Buba
27 maio 2005
 
                                 Bento. Juraste as duas. Qual é a tua cruz?


Cisma II
            

Bento. Penso que, premeditadamente, foste o autor do maior show mediático de sempre, dando o papel de vedeta, inocente, ao João Paulo II. Traíste-o, traíste a Igreja e traíste Jesus que, quando percebeu que eras tu o novo Papa, fugiu de ti como o diabo da cruz. Logo que possa voltarei a falar contigo... 
15 maio 2005
  A imitação Da minha filha Ana chegou-me há já alguns dias um e-mail, dando-me conta da existência de um cantor, pertencente a um grupo de fados e guitarradas de Coimbra, que, acha ela, canta maravilhosamente o Adriano.
Não sei o que terá tal grupo a ver com o fado de Coimbra ou se não será antes, como por vezes acontece, uma qualquer imitação comercial da futricagem. Se não é, tanto melhor.
Seja o que for, foi bom como pretexto para recordar o Adriano.
E a propósito deixa-me filha que te conte - ou, se já contei, te recorde - que eu e o Adriano, embora em tempos diferentes, "andámos" ambos na Rás-Teparta, em Coimbra.
Conheci-o – já lá vão bastantes anos – e logo nessa altura percebemos, malgré a diferença de idades, que pertencíamos à mesma geração - intemporal, sem dogmas, sem tabus - geração que defendeu sempre e acima de tudo a Liberdade.
E percebemos isso logo que ele me disse: "Já te conhecia pela silhueta que tens gravada na escada da República". "Ah, sim? E tu quem és? Não te conheço", respondi eu. E começámos assim o nosso primeiro encontro, com uma gargalhada.
Acabámos o serão com outros "Rases", antigos e modernos, em casa do Ângelo Araújo e, lá chegados, como se fosse a República, ocupámos uma sala, fechámos a porta à chave e, de seguida, fomos tirando desde os sapatos até ao mais que a cada um apetecia, para ficarmos à vontade ...
E, enquanto isso, e desde logo, alguns de nós íamos pegando na guitarra (esse instrumento que faz lembrar, nas suas formas, o corpo da mulher): pescoço e tronco esguios, ancas um tanto largas, generosas, e, na frente, as cordas, esticadas, passando ao meio, pela abertura, como se fosse entre as pernas.
E, como nos tempos de Coimbra, tempos da memória de cada um de nós, começámos apertando as guitarras ao peito - como se fossem a mulher amada que, ao sentir nas suas cordas retesadas o nosso dedilhar, se contorcesse e soltasse gemidos surdos de prazer, queixumes, enquanto nós, a pouco e pouco, nos íamos indo com elas, alheados, balbuciando, como quem fala sozinho, falas soltas, sem nexo, sem sentido, entrecortadas, ensaiando acordes, pedaços de cantos, misturados com sons, felizes como crianças na praia brincando em lagoas pequeninas de água límpida e tépida, aquecida pelo sol e a espreguiçar-se docemente como alguém quando acorda de manhã… Enquanto os sons das guitarras, em crescendo – acompanhados pelos sons graves das violas - vinham derramar-se em sonhos dentro de nós no silêncio branco da madrugada.
… Que o Adriano morreu, dizes tu? Não sabes o que dizes, Deixa-o andar. Anda lá na vida dele e aparece qualquer dia e pode acontecer que Deus apareça também e venha de novo - como por vezes acontecia - sentar-se no chão junto de nós a ouvir na penumbra os lamentos das guitarras. E chore… tu sabias que Deus por vezes também chorava, comovido, ao ouvir cantar o fado de Coimbra?

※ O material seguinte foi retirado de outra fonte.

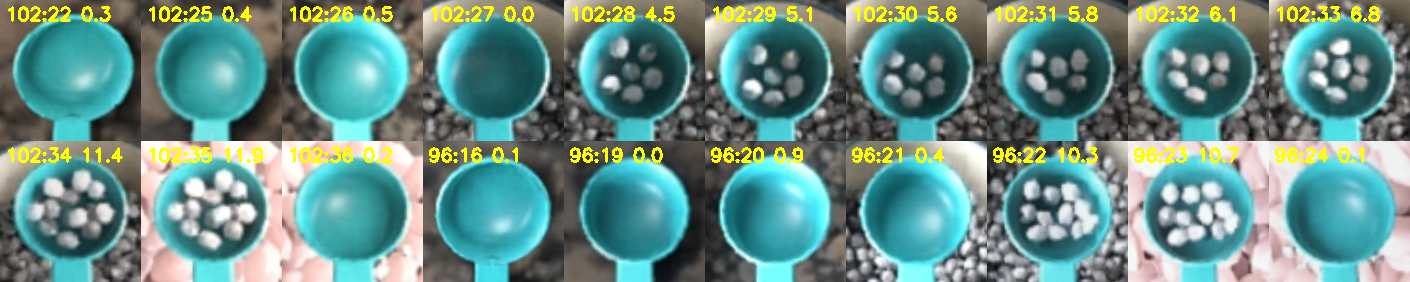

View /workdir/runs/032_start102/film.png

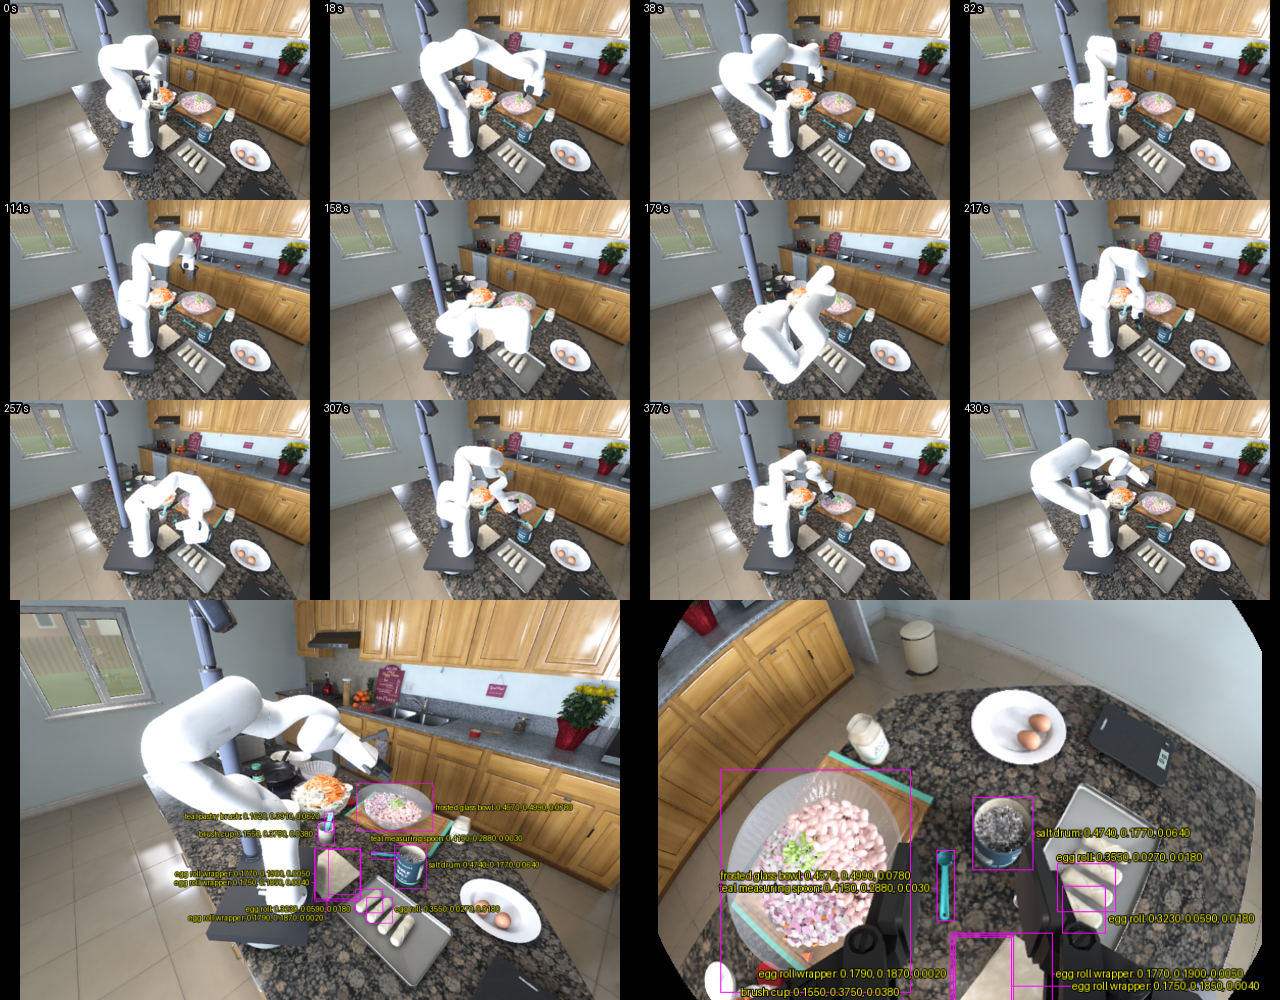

Ana. Depois do que te contei, compreenderás que para mim o fado de Coimbra só é autêntico quando a alma dum estudante ganha voz, a cantar o seu amor à mulher amada; e que as suas vozes são únicas, inimitáveis, como é inimitável o trinar sofrido das guitarras perseguindo, loucas de amor, as vozes dos estudantes.
Por mim, também eu me fui quantas vezes, como que a voar pelo infinito, ao ouvi-los cantar, como se contassem segredos, encostando, os seus lábios aos castos ouvidos da mulher amada…
E ainda hoje, filha, ao ouvir a voz do Adriano, volto a ir-me com ele, como se fosse ainda estudante com vinte e poucos anos a sonhar, como sonhava nesse tempo, com a rapariga a quem, um dia também, no fim dos tempos, irei finalmente segredar o que nunca - por vergonha, acanhamento, ou sei lá porquê - fui capaz de lhe dizer: do imenso amor que tive e continuo a ter por ela… a tua mãe.